The Biden administration has since relaxed its original fuel economy timeline due to sluggish EV sales, but automakers and regulators alike said the fuel economy targets will require a majority of sales to be electric by 2032. 

“These mandates are detached from reality and is going to hurt real people at the expense of not just our energy and our manufacturing dominance, but American national security itself,” James said.

Harris has a “plan to ban gas powered cars” which would “decimate the backbone of our economy,” Michigan Republican Party communications director Victoria LaCivita said in a statement.

“President Donald Trump will return us to an all-of-the-above energy plan, protect Michigan's auto jobs and support American workers,” she added.

Union vote in the balance

Harris walked a picket line with union workers in 2019 and Biden joined United Auto Workers members during their 2023 strike, Democrats have longstanding challenges to regain a broad majority of union voters.

Encouraging the domestic manufacture of electric vehicles has been a major point of Biden’s — and in turn Harris’ — domestic agenda, both for economic growth and the effort to mitigate human-driven climate change.

The United Auto Workers endorsed Biden, and later Harris, and UAW president Fain spoke at the Democratic National Convention. But Teamsters president Sean O'Brien spoke at the Republican National Convention, a first, in July. He had intended to speak to both conventions, but his later request to speak at the DNC was not accepted. The Teamsters have yet to endorse Harris.

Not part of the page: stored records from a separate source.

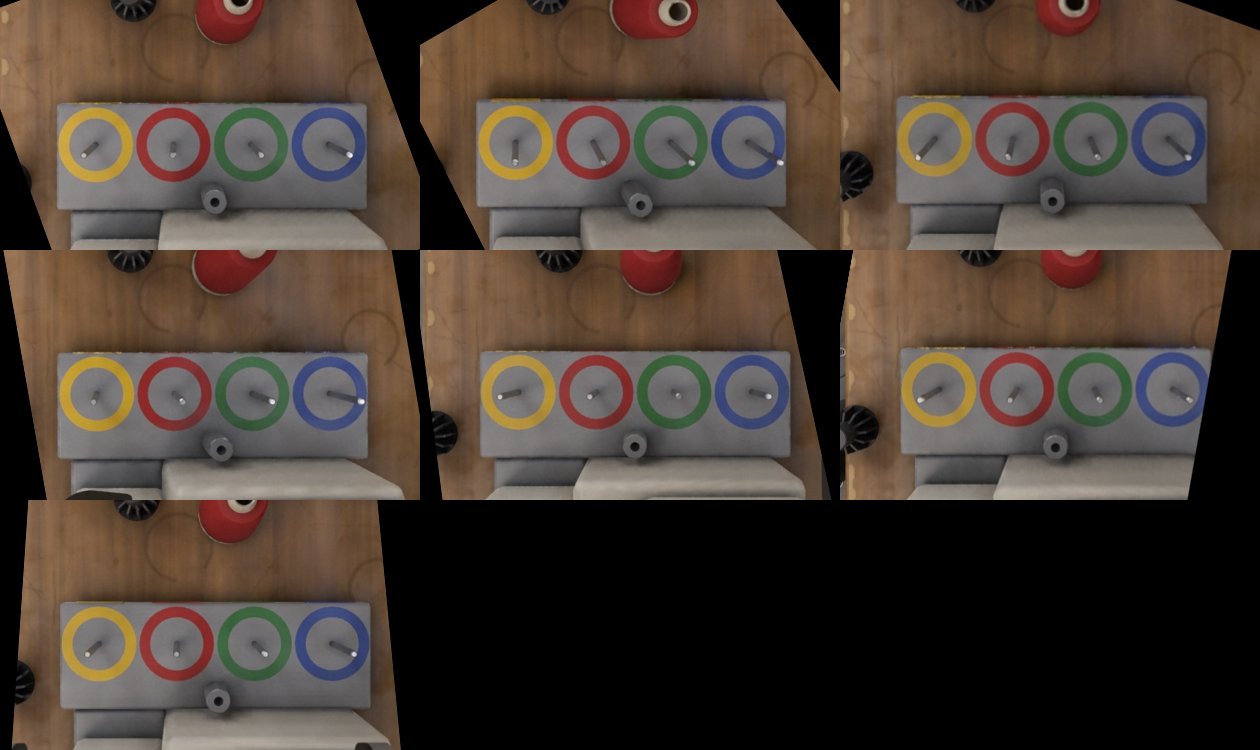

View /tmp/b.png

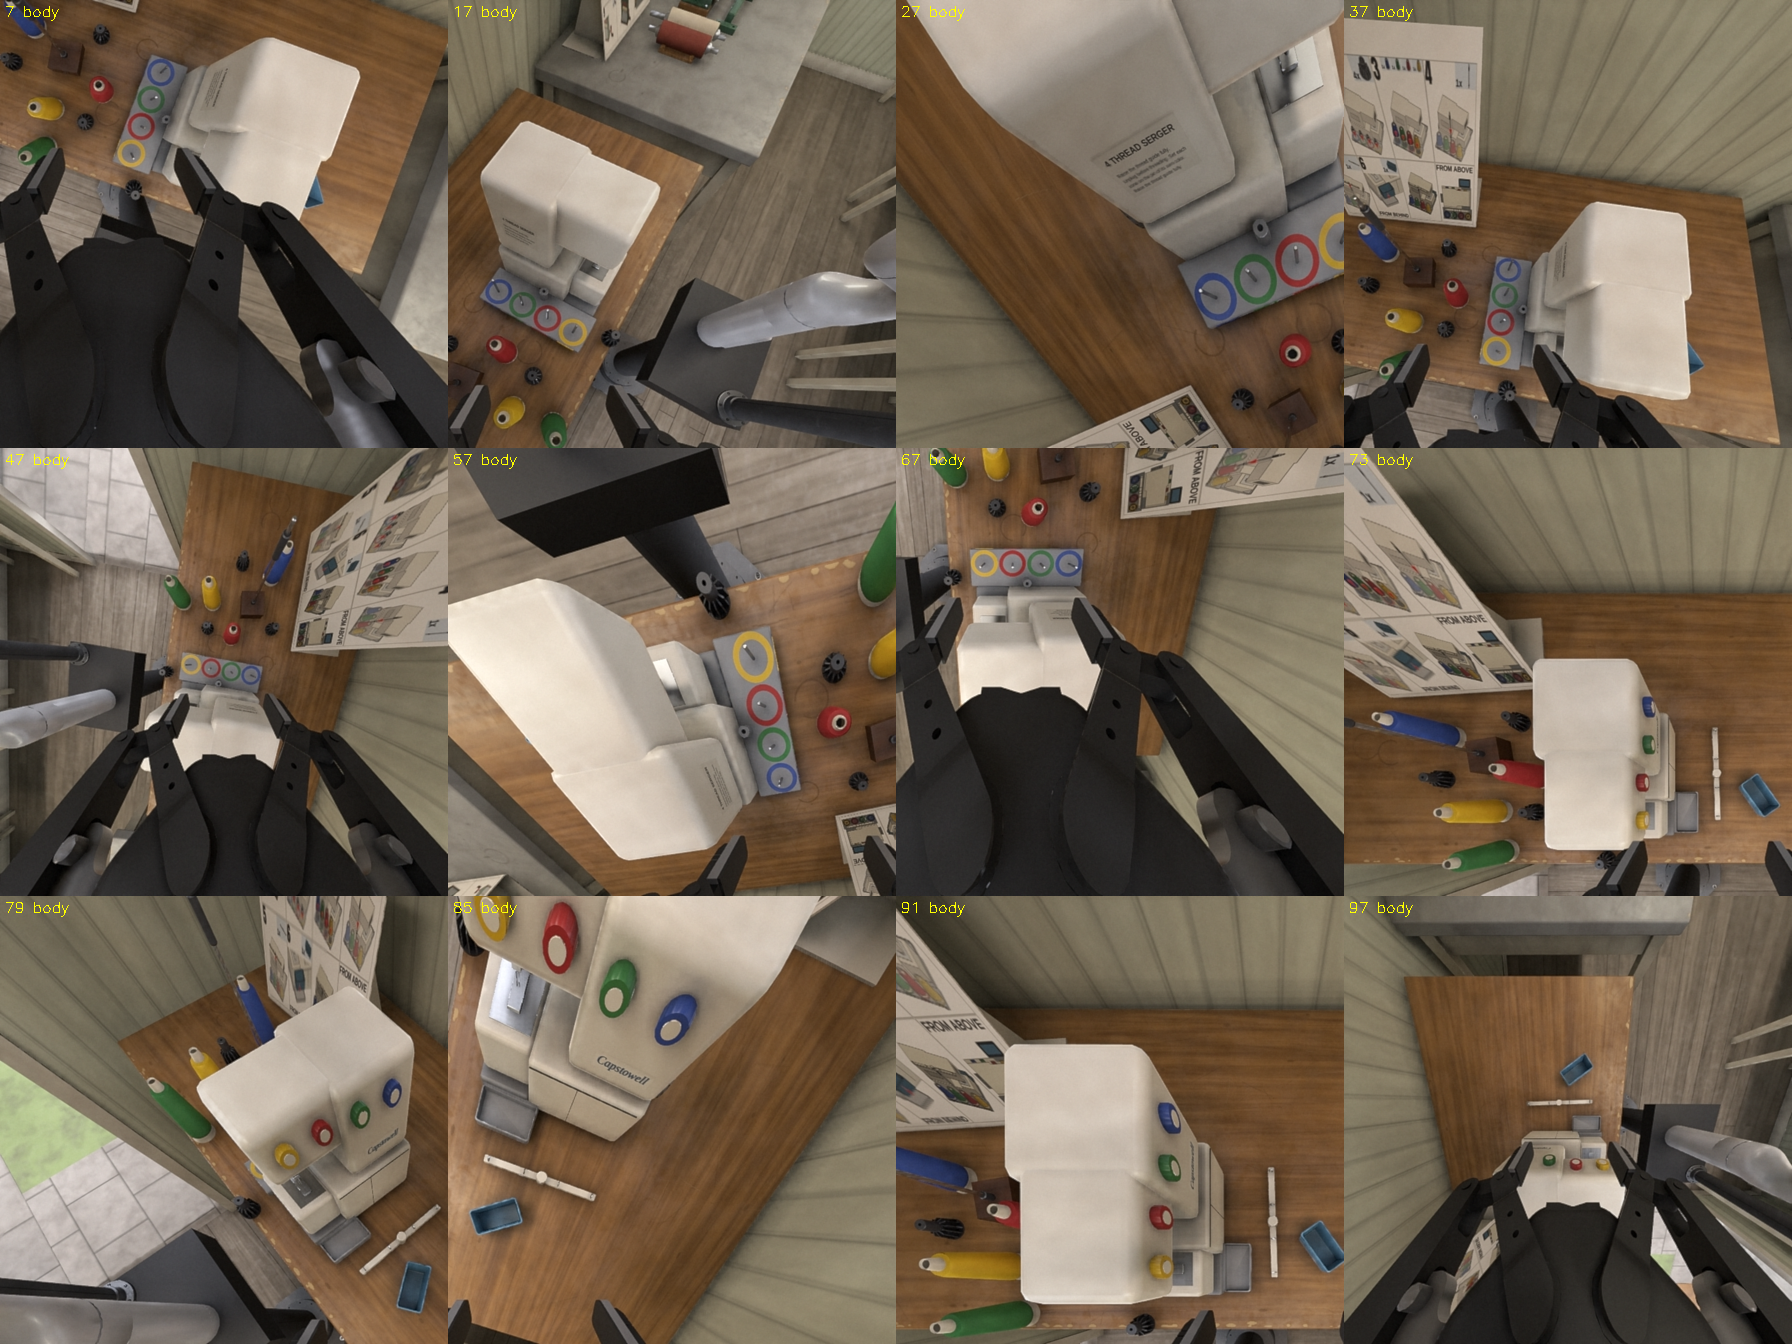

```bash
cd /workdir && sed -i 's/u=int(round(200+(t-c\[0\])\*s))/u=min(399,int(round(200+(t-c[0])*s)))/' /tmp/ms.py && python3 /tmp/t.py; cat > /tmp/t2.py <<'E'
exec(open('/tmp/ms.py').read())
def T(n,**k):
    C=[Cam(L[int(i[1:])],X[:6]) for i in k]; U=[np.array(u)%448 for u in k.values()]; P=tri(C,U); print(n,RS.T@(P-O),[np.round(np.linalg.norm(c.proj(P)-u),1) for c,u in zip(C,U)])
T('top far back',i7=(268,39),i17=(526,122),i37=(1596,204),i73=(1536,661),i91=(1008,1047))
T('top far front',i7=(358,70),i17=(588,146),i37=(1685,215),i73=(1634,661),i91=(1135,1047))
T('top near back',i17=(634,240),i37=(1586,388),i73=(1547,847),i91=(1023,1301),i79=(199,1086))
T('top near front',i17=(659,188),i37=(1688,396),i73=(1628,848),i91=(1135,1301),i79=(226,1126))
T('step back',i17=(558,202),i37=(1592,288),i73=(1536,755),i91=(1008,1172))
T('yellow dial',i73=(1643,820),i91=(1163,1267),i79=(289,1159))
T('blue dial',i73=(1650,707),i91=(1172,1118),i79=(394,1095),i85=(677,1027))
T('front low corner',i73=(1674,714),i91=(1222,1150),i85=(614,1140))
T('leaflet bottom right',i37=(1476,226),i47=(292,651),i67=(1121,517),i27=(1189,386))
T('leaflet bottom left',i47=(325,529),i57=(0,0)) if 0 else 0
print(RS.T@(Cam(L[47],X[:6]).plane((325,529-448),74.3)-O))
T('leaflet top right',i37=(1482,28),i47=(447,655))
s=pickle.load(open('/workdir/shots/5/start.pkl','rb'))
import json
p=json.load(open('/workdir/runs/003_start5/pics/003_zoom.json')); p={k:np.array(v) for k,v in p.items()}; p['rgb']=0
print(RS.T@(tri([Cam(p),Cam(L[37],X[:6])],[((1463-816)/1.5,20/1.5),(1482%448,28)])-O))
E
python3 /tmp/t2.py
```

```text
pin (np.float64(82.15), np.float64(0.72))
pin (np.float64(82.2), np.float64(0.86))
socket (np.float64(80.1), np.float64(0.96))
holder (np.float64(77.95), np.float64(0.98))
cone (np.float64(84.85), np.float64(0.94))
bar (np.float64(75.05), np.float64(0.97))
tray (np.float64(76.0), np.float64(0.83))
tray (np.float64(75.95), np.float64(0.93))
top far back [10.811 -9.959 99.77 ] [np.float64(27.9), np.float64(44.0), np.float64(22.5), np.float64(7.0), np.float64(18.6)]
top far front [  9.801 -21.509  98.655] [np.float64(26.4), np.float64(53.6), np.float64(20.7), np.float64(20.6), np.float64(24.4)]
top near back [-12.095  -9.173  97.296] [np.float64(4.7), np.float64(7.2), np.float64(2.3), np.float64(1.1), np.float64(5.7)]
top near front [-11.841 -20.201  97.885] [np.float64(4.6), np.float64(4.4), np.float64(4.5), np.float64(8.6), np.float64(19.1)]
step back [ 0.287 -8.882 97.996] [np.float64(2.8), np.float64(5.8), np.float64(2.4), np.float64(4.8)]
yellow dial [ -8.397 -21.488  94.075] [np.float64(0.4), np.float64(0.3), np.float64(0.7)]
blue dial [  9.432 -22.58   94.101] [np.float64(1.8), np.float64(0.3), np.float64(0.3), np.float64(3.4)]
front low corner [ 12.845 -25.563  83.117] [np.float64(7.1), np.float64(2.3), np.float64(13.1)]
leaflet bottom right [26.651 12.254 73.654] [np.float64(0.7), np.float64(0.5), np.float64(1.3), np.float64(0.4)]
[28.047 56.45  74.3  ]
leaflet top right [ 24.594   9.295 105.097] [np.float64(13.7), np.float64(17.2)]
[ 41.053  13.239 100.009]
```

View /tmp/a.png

It illustrates the split among union leadership and rank-and-file members, whose membership has drifted toward Trump after decades as Democratic stalwarts. According to the Survey Center on American Life, the proportion of white Americans voters in union households who identify as Republicans has increased from 14% in the 1970s to 33% — tied with Democrats for the first time in decades.

Though no public polling of union voters has been released since Harris became the Democratic pick for president, a poll conducted by NBC in February found 43% of union households were supporting Trump, with 50% backing Biden. In the 2020 election, Biden captured just 57% of union households nationwide, and was a key factor in Trump’s 2016 Michigan victory.

Larry Davis, the president of United Auto Workers Local 22 — the union's only remaining local in the city — told Bridge “it’s a different climate” politically and acknowledged there are members that see appeal in Trump.

Still, he considers his local chapter a lock for Harris.

They intend to “counter the message with facts” when it comes to electric vehicles, Davis said. He considers the doomsaying from Republicans “nothing more than a money grab” by Trump at the behest of the oil and gas industries.

Trump has courted donors from the fossil fuel industry, which has drafted executive orders for Trump to sign, should he be reelected. At Trump’s rally in Potterville last week, attendees were handed signs emblazoned with “Drill baby drill!” 

In a previous Michigan visit, Trump had asserted if he’s not again elected president all automotive jobs would be gone in three years, and that all electric vehicles would be made in China.